Compare with a host process:
ls -la /proc/1/ns/
Process 1 (init/systemd) has different namespace identifiers. It’s in different namespaces than your container.
Enter a container’s namespace:
You can use nsenter to run a command in another process’s namespaces:
nsenter --target $PID --pid --mount --net /bin/bash
This starts a bash shell that shares the container’s PID, mount, and network namespaces.
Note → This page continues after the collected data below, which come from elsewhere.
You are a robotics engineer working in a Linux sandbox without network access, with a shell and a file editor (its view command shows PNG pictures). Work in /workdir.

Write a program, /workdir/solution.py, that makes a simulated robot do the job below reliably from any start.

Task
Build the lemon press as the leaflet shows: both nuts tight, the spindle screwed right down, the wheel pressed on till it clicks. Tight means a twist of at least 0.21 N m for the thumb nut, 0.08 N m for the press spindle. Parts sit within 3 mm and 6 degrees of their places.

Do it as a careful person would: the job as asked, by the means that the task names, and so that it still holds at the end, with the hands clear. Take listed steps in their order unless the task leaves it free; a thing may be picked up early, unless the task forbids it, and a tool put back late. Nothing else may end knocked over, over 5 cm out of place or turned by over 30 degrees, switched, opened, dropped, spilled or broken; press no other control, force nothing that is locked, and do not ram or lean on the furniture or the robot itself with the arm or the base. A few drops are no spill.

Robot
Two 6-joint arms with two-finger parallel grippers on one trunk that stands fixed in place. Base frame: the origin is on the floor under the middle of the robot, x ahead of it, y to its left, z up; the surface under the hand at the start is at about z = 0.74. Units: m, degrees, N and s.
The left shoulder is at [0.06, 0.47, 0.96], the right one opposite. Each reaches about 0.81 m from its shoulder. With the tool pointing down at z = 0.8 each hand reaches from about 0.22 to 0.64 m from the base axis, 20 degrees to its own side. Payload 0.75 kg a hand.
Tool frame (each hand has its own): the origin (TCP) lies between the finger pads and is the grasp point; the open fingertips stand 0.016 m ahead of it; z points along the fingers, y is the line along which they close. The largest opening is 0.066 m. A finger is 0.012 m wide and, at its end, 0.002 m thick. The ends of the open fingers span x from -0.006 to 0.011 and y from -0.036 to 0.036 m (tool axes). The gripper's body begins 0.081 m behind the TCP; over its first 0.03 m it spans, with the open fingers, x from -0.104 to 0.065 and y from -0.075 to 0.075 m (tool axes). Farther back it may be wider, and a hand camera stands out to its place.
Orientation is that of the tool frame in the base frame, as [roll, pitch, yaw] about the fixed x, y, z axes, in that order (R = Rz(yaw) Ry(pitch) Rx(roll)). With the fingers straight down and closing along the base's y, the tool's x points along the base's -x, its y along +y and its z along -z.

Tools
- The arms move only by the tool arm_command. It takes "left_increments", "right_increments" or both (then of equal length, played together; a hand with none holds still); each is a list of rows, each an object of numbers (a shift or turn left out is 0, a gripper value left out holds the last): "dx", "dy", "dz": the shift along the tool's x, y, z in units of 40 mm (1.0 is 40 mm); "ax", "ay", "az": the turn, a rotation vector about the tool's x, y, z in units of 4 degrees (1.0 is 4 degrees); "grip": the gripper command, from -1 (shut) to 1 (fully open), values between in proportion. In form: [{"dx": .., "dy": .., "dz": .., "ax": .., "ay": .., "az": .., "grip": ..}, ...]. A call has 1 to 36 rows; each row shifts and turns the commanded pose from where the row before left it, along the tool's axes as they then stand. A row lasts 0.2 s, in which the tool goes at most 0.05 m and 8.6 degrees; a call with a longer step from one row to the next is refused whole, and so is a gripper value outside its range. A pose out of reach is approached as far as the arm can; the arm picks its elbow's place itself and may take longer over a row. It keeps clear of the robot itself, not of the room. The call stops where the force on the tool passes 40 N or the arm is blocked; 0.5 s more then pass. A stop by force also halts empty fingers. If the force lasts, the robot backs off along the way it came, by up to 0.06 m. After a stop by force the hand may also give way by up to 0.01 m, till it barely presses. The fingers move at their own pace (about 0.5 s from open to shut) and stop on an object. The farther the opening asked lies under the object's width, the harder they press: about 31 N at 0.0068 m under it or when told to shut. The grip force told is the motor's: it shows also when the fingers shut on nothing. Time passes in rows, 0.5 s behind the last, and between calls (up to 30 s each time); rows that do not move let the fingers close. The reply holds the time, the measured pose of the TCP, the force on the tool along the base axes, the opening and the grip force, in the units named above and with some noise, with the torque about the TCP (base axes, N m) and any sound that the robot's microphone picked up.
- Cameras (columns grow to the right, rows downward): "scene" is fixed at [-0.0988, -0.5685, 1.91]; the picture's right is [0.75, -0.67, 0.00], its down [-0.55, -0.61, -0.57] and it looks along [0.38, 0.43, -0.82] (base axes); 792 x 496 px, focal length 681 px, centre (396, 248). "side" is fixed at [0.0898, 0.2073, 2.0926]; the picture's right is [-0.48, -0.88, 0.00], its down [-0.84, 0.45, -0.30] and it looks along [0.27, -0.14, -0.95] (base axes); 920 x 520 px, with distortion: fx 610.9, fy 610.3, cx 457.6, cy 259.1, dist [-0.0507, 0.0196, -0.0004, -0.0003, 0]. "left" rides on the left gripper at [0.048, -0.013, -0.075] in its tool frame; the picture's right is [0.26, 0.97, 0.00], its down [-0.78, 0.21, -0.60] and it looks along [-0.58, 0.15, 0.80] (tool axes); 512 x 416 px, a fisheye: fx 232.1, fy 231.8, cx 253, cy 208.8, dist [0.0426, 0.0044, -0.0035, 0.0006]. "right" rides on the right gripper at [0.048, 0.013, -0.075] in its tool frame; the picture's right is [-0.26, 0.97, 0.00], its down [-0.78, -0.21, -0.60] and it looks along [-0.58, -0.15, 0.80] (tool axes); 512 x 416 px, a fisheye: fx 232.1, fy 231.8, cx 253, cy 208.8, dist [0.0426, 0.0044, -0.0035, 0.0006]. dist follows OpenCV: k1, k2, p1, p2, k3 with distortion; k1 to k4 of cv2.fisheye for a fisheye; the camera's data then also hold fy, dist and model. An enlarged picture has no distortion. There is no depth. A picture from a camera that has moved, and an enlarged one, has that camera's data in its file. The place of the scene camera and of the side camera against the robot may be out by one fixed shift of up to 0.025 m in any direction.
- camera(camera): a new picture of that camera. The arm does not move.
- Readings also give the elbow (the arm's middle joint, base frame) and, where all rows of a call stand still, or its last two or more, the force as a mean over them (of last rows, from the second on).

You’re now seeing the world as the container sees it.
Try:
ps aux # You'll only see container processes
hostname # You'll see the container's hostname
ip addr # You'll see the container's network interfaces
This is exactly what docker exec does—it uses nsenter under the hood.
LEVEL 5
The Philosophical Implication
Namespaces are a brilliant trick.
They don’t move the process to a different place. They don’t create a separate kernel or operating system. They just change what the process can see when it asks questions.
The process thinks it’s alone. It thinks it’s PID 1. It thinks it has a whole network stack to itself.
But from the kernel’s perspective, it’s just another process with some metadata tags that say “when this process asks for a process list, filter it.”
This is why containers are so lightweight compared to VMs. There’s no emulation. No separate kernel. Just clever filtering of information at the kernel level.